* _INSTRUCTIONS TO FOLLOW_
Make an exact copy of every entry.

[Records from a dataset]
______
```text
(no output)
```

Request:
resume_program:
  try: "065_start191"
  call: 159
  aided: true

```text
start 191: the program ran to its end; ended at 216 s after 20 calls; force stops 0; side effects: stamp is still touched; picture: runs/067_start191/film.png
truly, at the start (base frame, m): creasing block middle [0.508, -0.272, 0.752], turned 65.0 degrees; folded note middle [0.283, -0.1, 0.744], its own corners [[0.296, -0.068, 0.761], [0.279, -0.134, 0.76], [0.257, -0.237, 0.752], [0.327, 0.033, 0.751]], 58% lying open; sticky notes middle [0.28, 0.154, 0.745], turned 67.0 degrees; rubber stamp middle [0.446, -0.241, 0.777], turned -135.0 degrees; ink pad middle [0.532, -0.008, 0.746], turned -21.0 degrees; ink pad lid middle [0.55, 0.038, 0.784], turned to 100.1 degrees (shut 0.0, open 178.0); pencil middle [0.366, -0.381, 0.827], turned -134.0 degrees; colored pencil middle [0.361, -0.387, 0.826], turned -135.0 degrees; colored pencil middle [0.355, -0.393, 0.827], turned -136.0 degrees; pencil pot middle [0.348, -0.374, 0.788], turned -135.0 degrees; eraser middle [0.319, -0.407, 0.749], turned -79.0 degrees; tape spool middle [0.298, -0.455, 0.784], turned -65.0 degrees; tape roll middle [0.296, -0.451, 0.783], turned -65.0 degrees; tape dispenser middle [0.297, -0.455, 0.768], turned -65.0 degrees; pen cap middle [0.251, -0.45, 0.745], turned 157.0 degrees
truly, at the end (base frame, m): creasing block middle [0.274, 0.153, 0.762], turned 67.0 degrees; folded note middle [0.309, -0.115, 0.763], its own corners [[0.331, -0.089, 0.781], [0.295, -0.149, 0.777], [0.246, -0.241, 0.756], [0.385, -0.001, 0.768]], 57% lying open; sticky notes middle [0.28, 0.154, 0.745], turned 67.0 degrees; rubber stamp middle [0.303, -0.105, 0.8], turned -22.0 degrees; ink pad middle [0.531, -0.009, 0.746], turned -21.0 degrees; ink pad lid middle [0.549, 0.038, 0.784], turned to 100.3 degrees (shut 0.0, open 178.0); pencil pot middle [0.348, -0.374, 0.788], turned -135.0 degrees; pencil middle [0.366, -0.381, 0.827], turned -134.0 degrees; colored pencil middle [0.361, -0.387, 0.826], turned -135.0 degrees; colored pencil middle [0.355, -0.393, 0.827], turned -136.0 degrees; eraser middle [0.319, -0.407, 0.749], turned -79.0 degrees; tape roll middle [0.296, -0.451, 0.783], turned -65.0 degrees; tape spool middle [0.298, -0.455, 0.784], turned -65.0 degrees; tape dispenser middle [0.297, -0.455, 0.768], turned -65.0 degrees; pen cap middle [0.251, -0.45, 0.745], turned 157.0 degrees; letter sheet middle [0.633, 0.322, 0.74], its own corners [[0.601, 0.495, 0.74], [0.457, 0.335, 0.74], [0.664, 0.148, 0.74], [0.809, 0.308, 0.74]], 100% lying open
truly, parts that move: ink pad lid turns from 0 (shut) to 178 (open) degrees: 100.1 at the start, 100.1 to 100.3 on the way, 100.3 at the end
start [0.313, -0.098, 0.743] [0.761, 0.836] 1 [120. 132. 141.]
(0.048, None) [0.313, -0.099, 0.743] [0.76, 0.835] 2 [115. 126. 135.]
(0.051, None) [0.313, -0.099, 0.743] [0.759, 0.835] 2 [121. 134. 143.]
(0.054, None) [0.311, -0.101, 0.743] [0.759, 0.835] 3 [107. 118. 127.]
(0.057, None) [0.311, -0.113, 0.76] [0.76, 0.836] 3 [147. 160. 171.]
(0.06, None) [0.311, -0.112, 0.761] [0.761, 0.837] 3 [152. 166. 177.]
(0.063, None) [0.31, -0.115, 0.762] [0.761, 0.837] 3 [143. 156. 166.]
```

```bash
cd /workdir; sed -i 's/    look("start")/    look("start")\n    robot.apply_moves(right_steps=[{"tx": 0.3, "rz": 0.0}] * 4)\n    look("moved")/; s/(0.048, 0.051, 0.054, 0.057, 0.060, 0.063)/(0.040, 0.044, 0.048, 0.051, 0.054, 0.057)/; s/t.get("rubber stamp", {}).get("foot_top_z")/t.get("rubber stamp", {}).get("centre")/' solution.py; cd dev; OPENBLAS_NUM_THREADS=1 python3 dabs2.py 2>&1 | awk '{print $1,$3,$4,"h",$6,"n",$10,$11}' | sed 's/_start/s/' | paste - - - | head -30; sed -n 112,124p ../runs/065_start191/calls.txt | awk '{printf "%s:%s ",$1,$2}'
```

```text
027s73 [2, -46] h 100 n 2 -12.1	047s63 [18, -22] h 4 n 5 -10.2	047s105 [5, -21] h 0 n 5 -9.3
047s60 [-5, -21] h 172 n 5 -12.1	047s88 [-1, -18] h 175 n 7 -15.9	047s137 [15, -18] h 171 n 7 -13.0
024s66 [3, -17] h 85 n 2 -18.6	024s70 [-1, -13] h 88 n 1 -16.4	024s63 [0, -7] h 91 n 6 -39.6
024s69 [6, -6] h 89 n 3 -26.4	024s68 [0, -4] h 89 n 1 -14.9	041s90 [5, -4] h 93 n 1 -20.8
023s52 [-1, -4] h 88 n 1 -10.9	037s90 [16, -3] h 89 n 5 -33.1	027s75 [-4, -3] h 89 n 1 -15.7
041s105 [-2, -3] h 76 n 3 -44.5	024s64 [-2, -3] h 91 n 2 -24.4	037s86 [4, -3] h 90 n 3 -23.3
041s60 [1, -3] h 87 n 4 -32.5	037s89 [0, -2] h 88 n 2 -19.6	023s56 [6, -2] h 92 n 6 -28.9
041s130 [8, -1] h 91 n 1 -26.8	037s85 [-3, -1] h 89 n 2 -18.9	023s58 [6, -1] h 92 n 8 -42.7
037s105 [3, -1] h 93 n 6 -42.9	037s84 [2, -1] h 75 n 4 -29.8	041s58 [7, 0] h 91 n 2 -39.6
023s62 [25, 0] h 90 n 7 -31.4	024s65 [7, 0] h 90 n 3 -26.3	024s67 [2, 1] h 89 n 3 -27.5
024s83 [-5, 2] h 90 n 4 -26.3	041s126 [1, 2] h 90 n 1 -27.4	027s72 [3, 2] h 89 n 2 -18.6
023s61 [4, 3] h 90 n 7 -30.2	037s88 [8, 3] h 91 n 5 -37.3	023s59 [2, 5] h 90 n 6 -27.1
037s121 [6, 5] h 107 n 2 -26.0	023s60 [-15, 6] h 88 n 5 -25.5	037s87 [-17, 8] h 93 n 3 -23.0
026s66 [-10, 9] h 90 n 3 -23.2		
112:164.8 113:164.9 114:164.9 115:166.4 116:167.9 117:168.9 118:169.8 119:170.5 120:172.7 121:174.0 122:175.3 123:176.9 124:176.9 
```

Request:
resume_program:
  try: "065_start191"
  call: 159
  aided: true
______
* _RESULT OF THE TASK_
```text
(no output)
```

Request:
resume_program:
  try: "065_start191"
  call: 159
  aided: true

```text
start 191: the program ran to its end; ended at 216 s after 20 calls; force stops 0; side effects: stamp is still touched; picture: runs/067_start191/film.png
truly, at the start (base frame, m): creasing block middle [0.508, -0.272, 0.752], turned 65.0 degrees; folded note middle [0.283, -0.1, 0.744], its own corners [[0.296, -0.068, 0.761], [0.279, -0.134, 0.76], [0.257, -0.237, 0.752], [0.327, 0.033, 0.751]], 58% lying open; sticky notes middle [0.28, 0.154, 0.745], turned 67.0 degrees; rubber stamp middle [0.446, -0.241, 0.777], turned -135.0 degrees; ink pad middle [0.532, -0.008, 0.746], turned -21.0 degrees; ink pad lid middle [0.55, 0.038, 0.784], turned to 100.1 degrees (shut 0.0, open 178.0); pencil middle [0.366, -0.381, 0.827], turned -134.0 degrees; colored pencil middle [0.361, -0.387, 0.826], turned -135.0 degrees; colored pencil middle [0.355, -0.393, 0.827], turned -136.0 degrees; pencil pot middle [0.348, -0.374, 0.788], turned -135.0 degrees; eraser middle [0.319, -0.407, 0.749], turned -79.0 degrees; tape spool middle [0.298, -0.455, 0.784], turned -65.0 degrees; tape roll middle [0.296, -0.451, 0.783], turned -65.0 degrees; tape dispenser middle [0.297, -0.455, 0.768], turned -65.0 degrees; pen cap middle [0.251, -0.45, 0.745], turned 157.0 degrees
truly, at the end (base frame, m): creasing block middle [0.274, 0.153, 0.762], turned 67.0 degrees; folded note middle [0.309, -0.115, 0.763], its own corners [[0.331, -0.089, 0.781], [0.295, -0.149, 0.777], [0.246, -0.241, 0.756], [0.385, -0.001, 0.768]], 57% lying open; sticky notes middle [0.28, 0.154, 0.745], turned 67.0 degrees; rubber stamp middle [0.303, -0.105, 0.8], turned -22.0 degrees; ink pad middle [0.531, -0.009, 0.746], turned -21.0 degrees; ink pad lid middle [0.549, 0.038, 0.784], turned to 100.3 degrees (shut 0.0, open 178.0); pencil pot middle [0.348, -0.374, 0.788], turned -135.0 degrees; pencil middle [0.366, -0.381, 0.827], turned -134.0 degrees; colored pencil middle [0.361, -0.387, 0.826], turned -135.0 degrees; colored pencil middle [0.355, -0.393, 0.827], turned -136.0 degrees; eraser middle [0.319, -0.407, 0.749], turned -79.0 degrees; tape roll middle [0.296, -0.451, 0.783], turned -65.0 degrees; tape spool middle [0.298, -0.455, 0.784], turned -65.0 degrees; tape dispenser middle [0.297, -0.455, 0.768], turned -65.0 degrees; pen cap middle [0.251, -0.45, 0.745], turned 157.0 degrees; letter sheet middle [0.633, 0.322, 0.74], its own corners [[0.601, 0.495, 0.74], [0.457, 0.335, 0.74], [0.664, 0.148, 0.74], [0.809, 0.308, 0.74]], 100% lying open
truly, parts that move: ink pad lid turns from 0 (shut) to 178 (open) degrees: 100.1 at the start, 100.1 to 100.3 on the way, 100.3 at the end
start [0.313, -0.098, 0.743] [0.761, 0.836] 1 [120. 132. 141.]
(0.048, None) [0.313, -0.099, 0.743] [0.76, 0.835] 2 [115. 126. 135.]
(0.051, None) [0.313, -0.099, 0.743] [0.759, 0.835] 2 [121. 134. 143.]
(0.054, None) [0.311, -0.101, 0.743] [0.759, 0.835] 3 [107. 118. 127.]
(0.057, None) [0.311, -0.113, 0.76] [0.76, 0.836] 3 [147. 160. 171.]
(0.06, None) [0.311, -0.112, 0.761] [0.761, 0.837] 3 [152. 166. 177.]
(0.063, None) [0.31, -0.115, 0.762] [0.761, 0.837] 3 [143. 156. 166.]
```

```bash
cd /workdir; sed -i 's/    look("start")/    look("start")\n    robot.apply_moves(right_steps=[{"tx": 0.3, "rz": 0.0}] * 4)\n    look("moved")/; s/(0.048, 0.051, 0.054, 0.057, 0.060, 0.063)/(0.040, 0.044, 0.048, 0.051, 0.054, 0.057)/; s/t.get("rubber stamp", {}).get("foot_top_z")/t.get("rubber stamp", {}).get("centre")/' solution.py; cd dev; OPENBLAS_NUM_THREADS=1 python3 dabs2.py 2>&1 | awk '{print $1,$3,$4,"h",$6,"n",$10,$11}' | sed 's/_start/s/' | paste - - - | head -30; sed -n 112,124p ../runs/065_start191/calls.txt | awk '{printf "%s:%s ",$1,$2}'
```

```text
027s73 [2, -46] h 100 n 2 -12.1	047s63 [18, -22] h 4 n 5 -10.2	047s105 [5, -21] h 0 n 5 -9.3
047s60 [-5, -21] h 172 n 5 -12.1	047s88 [-1, -18] h 175 n 7 -15.9	047s137 [15, -18] h 171 n 7 -13.0
024s66 [3, -17] h 85 n 2 -18.6	024s70 [-1, -13] h 88 n 1 -16.4	024s63 [0, -7] h 91 n 6 -39.6
024s69 [6, -6] h 89 n 3 -26.4	024s68 [0, -4] h 89 n 1 -14.9	041s90 [5, -4] h 93 n 1 -20.8
023s52 [-1, -4] h 88 n 1 -10.9	037s90 [16, -3] h 89 n 5 -33.1	027s75 [-4, -3] h 89 n 1 -15.7
041s105 [-2, -3] h 76 n 3 -44.5	024s64 [-2, -3] h 91 n 2 -24.4	037s86 [4, -3] h 90 n 3 -23.3
041s60 [1, -3] h 87 n 4 -32.5	037s89 [0, -2] h 88 n 2 -19.6	023s56 [6, -2] h 92 n 6 -28.9
041s130 [8, -1] h 91 n 1 -26.8	037s85 [-3, -1] h 89 n 2 -18.9	023s58 [6, -1] h 92 n 8 -42.7
037s105 [3, -1] h 93 n 6 -42.9	037s84 [2, -1] h 75 n 4 -29.8	041s58 [7, 0] h 91 n 2 -39.6
023s62 [25, 0] h 90 n 7 -31.4	024s65 [7, 0] h 90 n 3 -26.3	024s67 [2, 1] h 89 n 3 -27.5
024s83 [-5, 2] h 90 n 4 -26.3	041s126 [1, 2] h 90 n 1 -27.4	027s72 [3, 2] h 89 n 2 -18.6
023s61 [4, 3] h 90 n 7 -30.2	037s88 [8, 3] h 91 n 5 -37.3	023s59 [2, 5] h 90 n 6 -27.1
037s121 [6, 5] h 107 n 2 -26.0	023s60 [-15, 6] h 88 n 5 -25.5	037s87 [-17, 8] h 93 n 3 -23.0
026s66 [-10, 9] h 90 n 3 -23.2		
112:164.8 113:164.9 114:164.9 115:166.4 116:167.9 117:168.9 118:169.8 119:170.5 120:172.7 121:174.0 122:175.3 123:176.9 124:176.9 
```

Request:
resume_program:
  try: "065_start191"
  call: 159
  aided: true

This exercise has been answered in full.